I've recently bumped into a similar problem and my searches suggest that inserting a delay between the reads can help. On this question, I found this answer and this answer particularly helpful.

The idea is that you need to let some time pass after making a reading, then make another reading after the ADC has stabilized. Here's a function I have been using:

int safeAnalogRead(int pin)
{
  int x = analogRead(pin);  // make an initial reading to set up the ADC
  delay(10);                // let the ADC stabilize
  x = analogRead(pin);      // toss the first reading and take one we will keep
  delay(10);                // delay again to be friendly to future readings
  return x;
}

I'm still having trouble getting an accurate reading of several potentiometers connected to the analog pins configured as a voltage dividers between vcc and ground, but at least now the values are stable.

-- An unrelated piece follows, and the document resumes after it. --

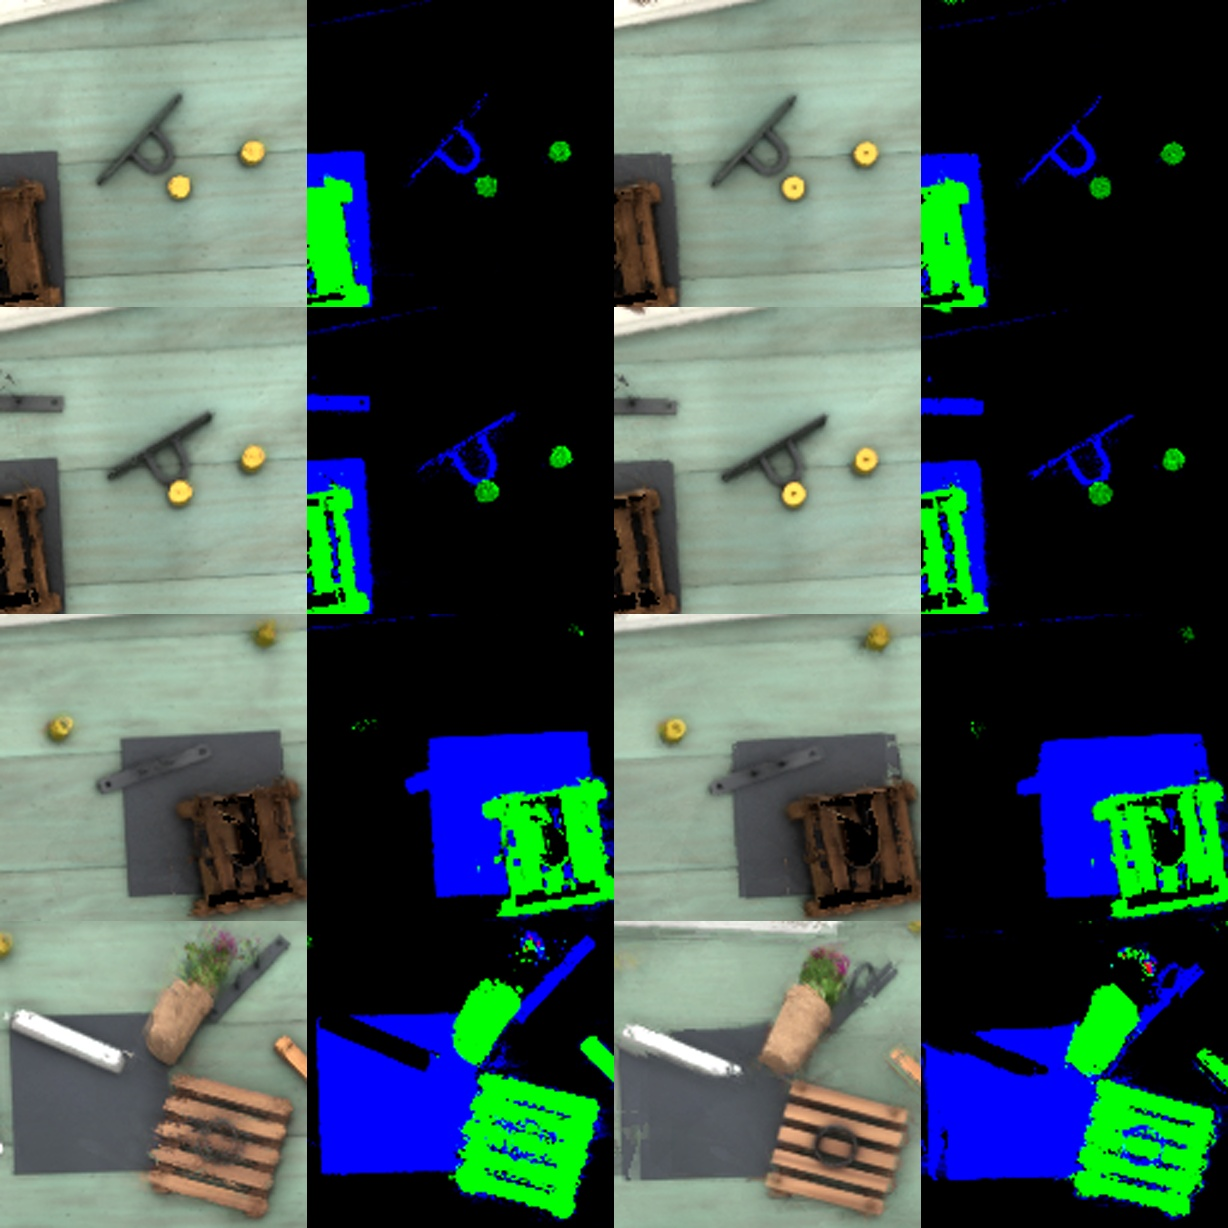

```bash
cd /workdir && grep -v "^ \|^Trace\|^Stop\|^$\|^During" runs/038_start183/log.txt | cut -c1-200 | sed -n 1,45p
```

BTW, it could be argued that since you have a delay after the first reading, it isn't necessary to have the second delay. This might matter if you call safeAnalogRead() twice in quick succession on two different pins.

0
JonasB On

Is it noise or a bad value? I did a little test routine that looks at a pin and checks it against previous max and min values. I printed it to the serial monitor whenever a new boundary value showed up. If the wrong value is stable, check the circuit. If its noisey around a valid value, a digital low pass filter works pretty well. Take 34 readings of the pot. Find the highest and lowest values and discard those. Then take the average of the remaining 32 readings. I saw a 90% improvement in my setup (40 count error down to 3). 36 readings with 2 high and 2 low discarded would probably improve things further. If you have the time, you can do a double pass filter. Do this same process 34 times, then throw away the high and low and average it again. All together this is 34 x 34 readings, so noise should go away, but you are taking a long time to get a sample and a pot change will take awhile to get detected. To help with the time, I read the pot every pass through the main loop and save each value in a circular buffer. When I need to read a pot, I look at the historical 33 readings along with a 34th new one.